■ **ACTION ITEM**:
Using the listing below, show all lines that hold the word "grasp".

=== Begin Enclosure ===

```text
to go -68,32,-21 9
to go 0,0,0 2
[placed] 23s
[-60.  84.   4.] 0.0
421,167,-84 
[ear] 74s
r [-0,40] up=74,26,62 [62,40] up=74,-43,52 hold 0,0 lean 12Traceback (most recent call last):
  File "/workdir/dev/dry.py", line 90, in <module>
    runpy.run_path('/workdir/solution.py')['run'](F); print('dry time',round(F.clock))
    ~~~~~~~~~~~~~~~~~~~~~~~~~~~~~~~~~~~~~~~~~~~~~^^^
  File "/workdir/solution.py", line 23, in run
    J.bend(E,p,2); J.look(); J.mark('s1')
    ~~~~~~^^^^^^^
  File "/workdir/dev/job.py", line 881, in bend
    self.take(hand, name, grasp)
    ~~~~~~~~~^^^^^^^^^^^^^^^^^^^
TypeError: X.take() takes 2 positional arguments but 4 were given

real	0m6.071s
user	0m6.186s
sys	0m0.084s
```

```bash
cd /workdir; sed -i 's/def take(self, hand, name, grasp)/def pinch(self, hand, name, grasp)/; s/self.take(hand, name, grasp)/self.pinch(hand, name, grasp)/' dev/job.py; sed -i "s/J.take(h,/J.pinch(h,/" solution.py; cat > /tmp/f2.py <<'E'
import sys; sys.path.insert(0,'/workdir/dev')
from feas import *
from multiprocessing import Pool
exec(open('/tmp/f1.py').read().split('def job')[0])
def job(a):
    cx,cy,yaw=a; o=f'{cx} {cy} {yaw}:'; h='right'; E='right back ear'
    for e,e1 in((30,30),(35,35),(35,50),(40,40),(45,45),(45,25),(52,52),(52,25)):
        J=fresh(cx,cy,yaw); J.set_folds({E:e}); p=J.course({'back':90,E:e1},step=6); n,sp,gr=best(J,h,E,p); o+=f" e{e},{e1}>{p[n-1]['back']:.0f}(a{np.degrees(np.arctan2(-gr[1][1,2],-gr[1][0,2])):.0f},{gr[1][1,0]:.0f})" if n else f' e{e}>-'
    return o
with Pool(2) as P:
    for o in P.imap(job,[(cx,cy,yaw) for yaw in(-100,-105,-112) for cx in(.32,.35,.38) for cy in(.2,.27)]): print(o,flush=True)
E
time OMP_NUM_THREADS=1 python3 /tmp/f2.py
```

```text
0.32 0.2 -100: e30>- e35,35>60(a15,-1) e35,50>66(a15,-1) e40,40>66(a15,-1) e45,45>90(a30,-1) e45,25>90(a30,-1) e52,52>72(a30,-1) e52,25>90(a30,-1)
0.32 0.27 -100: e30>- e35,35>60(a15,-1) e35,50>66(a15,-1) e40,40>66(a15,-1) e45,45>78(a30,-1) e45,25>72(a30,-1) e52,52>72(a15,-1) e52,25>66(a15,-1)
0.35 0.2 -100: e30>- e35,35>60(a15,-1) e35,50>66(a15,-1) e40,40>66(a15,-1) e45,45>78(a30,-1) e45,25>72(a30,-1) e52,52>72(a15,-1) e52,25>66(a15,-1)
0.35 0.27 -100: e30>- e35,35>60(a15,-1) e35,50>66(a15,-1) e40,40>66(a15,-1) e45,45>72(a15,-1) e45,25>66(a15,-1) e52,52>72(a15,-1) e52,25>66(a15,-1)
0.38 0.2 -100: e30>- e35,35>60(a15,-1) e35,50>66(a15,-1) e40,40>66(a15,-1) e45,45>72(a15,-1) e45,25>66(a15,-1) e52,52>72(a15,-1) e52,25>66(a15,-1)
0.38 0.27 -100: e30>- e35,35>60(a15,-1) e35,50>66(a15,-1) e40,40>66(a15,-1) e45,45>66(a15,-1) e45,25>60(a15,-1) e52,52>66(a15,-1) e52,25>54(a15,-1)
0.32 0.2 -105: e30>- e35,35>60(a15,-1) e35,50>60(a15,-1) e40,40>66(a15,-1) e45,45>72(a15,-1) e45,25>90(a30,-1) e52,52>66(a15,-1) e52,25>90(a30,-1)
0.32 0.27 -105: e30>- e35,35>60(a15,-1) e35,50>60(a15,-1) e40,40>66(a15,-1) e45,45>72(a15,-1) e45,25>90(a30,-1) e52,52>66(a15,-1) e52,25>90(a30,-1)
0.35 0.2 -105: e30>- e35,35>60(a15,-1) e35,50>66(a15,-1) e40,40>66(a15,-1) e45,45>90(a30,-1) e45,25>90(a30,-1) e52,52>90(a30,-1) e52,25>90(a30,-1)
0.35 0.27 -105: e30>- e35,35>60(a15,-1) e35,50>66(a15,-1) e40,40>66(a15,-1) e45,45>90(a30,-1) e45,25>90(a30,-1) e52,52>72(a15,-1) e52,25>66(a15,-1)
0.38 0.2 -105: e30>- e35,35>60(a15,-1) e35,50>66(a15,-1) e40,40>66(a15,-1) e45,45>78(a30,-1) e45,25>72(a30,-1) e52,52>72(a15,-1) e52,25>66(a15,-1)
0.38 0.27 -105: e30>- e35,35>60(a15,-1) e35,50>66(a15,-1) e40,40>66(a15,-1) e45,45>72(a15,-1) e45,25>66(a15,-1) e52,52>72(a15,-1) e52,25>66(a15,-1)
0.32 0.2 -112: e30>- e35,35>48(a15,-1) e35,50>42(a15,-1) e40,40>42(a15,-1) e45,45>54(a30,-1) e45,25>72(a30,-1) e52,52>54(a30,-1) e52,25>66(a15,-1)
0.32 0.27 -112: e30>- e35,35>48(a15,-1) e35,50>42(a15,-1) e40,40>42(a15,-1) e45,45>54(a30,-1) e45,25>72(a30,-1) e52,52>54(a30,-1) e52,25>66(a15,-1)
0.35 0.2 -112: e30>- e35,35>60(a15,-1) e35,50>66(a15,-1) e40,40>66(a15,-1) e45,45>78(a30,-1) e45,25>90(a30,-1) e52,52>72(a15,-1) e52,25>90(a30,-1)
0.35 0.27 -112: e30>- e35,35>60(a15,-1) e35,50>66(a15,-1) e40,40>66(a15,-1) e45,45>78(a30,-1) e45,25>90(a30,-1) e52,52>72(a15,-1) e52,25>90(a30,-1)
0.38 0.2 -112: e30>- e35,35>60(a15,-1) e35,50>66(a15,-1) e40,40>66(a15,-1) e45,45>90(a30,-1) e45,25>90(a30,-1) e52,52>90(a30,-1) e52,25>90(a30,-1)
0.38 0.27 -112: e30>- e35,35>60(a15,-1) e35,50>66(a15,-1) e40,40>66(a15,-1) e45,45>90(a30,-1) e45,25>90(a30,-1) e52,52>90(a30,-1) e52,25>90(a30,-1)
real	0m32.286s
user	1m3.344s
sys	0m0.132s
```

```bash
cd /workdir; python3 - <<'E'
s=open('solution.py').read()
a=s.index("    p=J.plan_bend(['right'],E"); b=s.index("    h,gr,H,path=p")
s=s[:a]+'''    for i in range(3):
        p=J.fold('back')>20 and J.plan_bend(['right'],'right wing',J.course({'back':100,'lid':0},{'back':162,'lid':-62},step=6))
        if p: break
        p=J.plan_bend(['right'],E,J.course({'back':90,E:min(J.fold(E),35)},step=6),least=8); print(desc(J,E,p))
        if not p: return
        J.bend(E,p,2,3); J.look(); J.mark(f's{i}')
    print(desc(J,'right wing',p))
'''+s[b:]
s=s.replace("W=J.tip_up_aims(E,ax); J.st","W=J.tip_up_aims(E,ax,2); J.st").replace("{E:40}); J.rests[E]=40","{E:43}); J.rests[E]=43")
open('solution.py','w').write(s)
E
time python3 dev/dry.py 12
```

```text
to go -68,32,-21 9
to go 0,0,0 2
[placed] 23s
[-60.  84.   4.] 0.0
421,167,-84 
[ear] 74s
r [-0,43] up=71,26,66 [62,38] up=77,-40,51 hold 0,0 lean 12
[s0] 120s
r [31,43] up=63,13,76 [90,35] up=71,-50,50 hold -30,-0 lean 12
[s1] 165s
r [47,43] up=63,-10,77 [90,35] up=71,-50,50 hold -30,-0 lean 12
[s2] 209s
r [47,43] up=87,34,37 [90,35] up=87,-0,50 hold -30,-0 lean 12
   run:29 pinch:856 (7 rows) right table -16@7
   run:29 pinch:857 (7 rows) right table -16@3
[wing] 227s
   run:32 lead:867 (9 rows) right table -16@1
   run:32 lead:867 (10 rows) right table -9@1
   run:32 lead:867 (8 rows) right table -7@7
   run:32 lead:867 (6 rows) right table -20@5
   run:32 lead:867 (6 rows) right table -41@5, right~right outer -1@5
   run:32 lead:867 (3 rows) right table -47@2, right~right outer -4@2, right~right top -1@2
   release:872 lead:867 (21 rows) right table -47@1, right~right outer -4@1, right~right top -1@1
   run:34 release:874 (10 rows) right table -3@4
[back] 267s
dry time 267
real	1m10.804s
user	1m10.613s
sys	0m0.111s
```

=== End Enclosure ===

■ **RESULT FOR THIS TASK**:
    self.take(hand, name, grasp)
cd /workdir; sed -i 's/def take(self, hand, name, grasp)/def pinch(self, hand, name, grasp)/; s/self.take(hand, name, grasp)/self.pinch(hand, name, grasp)/' dev/job.py; sed -i "s/J.take(h,/J.pinch(h,/" solution.py; cat > /tmp/f2.py <<'E'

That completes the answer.